Hello Friends of Hartford Stage,
"Bless thee, Bottom, bless thee! Thou Art
Translated!"
I’ve always loved this sentence from A Midsummer Night’s Dream, and the many meanings in its use of “translated” to describe the character of Bottom with an ass’s head. The description articulates how translation is a changing of something, a transformation of the original’s essence. In Italian there’s a saying, "Traduttore, Traditore,” roughly translated to “Translating is Betraying.”
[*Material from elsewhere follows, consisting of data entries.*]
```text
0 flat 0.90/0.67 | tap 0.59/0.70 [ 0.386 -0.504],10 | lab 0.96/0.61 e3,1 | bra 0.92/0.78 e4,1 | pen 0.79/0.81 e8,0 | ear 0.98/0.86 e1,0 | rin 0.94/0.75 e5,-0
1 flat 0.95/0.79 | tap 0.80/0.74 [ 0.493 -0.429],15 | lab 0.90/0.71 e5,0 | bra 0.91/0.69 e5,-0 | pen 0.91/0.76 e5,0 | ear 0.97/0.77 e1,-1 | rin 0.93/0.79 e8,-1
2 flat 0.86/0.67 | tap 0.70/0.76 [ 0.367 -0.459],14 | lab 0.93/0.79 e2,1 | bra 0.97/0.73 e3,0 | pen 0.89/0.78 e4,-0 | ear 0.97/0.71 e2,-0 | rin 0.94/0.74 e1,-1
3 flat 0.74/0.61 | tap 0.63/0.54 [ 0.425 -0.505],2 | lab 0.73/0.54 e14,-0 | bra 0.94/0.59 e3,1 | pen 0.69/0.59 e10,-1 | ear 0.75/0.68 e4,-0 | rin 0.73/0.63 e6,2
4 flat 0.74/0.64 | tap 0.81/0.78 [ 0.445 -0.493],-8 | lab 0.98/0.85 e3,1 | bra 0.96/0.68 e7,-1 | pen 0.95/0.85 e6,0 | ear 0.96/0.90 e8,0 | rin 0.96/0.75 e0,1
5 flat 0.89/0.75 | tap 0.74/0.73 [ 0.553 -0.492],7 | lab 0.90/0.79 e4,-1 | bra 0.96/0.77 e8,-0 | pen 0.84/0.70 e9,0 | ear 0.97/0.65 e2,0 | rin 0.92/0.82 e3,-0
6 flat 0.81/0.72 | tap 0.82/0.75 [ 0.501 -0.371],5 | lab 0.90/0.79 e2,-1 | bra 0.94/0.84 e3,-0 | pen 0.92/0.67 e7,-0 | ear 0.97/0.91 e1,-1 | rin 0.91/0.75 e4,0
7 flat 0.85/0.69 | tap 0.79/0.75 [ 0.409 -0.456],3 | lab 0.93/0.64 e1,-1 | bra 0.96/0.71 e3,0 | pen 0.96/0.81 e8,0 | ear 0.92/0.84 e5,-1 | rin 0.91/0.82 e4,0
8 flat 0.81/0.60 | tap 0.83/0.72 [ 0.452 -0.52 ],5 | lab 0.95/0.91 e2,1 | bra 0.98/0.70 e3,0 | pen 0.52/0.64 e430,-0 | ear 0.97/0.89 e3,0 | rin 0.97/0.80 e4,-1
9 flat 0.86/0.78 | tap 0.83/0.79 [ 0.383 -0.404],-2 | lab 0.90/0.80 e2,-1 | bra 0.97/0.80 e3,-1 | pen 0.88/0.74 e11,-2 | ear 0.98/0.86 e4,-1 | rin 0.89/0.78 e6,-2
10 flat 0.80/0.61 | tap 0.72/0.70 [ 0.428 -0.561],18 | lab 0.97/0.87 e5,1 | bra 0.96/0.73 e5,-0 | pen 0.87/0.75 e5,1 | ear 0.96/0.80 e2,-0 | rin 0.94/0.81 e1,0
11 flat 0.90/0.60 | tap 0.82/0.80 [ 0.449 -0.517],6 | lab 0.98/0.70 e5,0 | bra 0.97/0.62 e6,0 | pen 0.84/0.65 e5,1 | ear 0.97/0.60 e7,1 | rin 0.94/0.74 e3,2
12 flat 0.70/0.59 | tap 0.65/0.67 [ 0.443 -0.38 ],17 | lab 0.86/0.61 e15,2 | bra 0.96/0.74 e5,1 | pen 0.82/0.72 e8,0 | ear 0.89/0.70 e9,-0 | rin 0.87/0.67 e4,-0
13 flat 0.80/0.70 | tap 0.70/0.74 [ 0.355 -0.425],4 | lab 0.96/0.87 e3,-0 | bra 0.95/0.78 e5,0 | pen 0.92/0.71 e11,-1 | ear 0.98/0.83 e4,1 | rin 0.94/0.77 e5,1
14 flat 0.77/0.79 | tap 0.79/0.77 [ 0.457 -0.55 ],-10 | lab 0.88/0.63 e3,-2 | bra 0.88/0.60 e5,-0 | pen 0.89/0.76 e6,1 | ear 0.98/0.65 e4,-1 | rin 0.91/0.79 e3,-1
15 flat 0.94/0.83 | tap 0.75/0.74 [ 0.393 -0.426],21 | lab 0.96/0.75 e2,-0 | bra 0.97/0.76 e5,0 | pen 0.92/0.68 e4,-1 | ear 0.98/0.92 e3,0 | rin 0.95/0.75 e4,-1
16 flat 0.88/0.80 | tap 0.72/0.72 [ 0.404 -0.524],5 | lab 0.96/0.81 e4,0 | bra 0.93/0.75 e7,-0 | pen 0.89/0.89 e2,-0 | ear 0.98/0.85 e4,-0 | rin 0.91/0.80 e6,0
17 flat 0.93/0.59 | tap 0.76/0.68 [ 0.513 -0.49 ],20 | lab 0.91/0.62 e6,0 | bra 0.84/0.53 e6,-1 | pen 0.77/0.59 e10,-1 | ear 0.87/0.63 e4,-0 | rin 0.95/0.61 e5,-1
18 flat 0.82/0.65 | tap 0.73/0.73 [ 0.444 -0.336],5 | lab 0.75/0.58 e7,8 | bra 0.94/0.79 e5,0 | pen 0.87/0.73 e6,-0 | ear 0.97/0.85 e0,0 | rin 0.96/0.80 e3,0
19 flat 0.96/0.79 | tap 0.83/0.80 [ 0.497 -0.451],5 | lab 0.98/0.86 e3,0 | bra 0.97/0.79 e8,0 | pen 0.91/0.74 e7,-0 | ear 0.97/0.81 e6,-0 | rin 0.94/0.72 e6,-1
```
I’ve translated all my life, having been raised in a bilingual environment, and have seen firsthand how dangerous a mistranslation can be, how close to a betrayal the wrong choice of words can become. At the same time, my life and career have been immeasurably enriched by the successful communication across cultures.
This last week I have been deep in rehearsals with Red Bull Theatre Company’s Zoom reading of The Courage to Right A Woman’s Wrong (its Spanish title is Valor, Agravio y Mujer). It is a new translation of a play from the Spanish Golden Age, an epoch of theatre writing that in breadth and depth much resembles Elizabethan England, but is far less known in our country, where everyone can point to Shakespeare’s plays and know them to be “classics.”
How can we expand our definition of a “classic” work? As we continue to struggle across differences within our own country, the stories we choose to tell in our theatres can help “translate” us to each other as plays require us to listen with care and attention to the voices of the “other”.
This week on Scene and Heard: LIVE!, we’ll delve into what it means to “diversify” the cannon: what do we mean by a “classic” and what are the very real challenges of translation across culture and language. I’ll be joined by two guests with ample experience in international theatre and translation, Maria Delgado (Central School, London) and Barbara Fuchs (UCLA).
And consider joining me on Monday for The Courage to Right a Woman’s Wrong by registering for the free reading at the link below.
¡Espero verte este miércoles! (I hope to see you this Wednesday!)
Gratefully,
Melia
Johanna Day and Lucas Caleb Rooney in A Midsummer Night’s Dream (Hartford Stage, 2008).
Alene Dawson and Damian Young in Sueño, an adaptation of Calderon's La Vida es Sueño (Hartford Stage, 1998).
Barbara Fuchs is Professor of Spanish and English at UCLA. She is the founder and director of the Working Group on the Comedia in Translation and Performance and its Diversifying the Classics initiative.
Maria Delgado is an academic, curator, and critic, and Professor and Director of Research at The Royal Central School of Speech and Drama, University of London.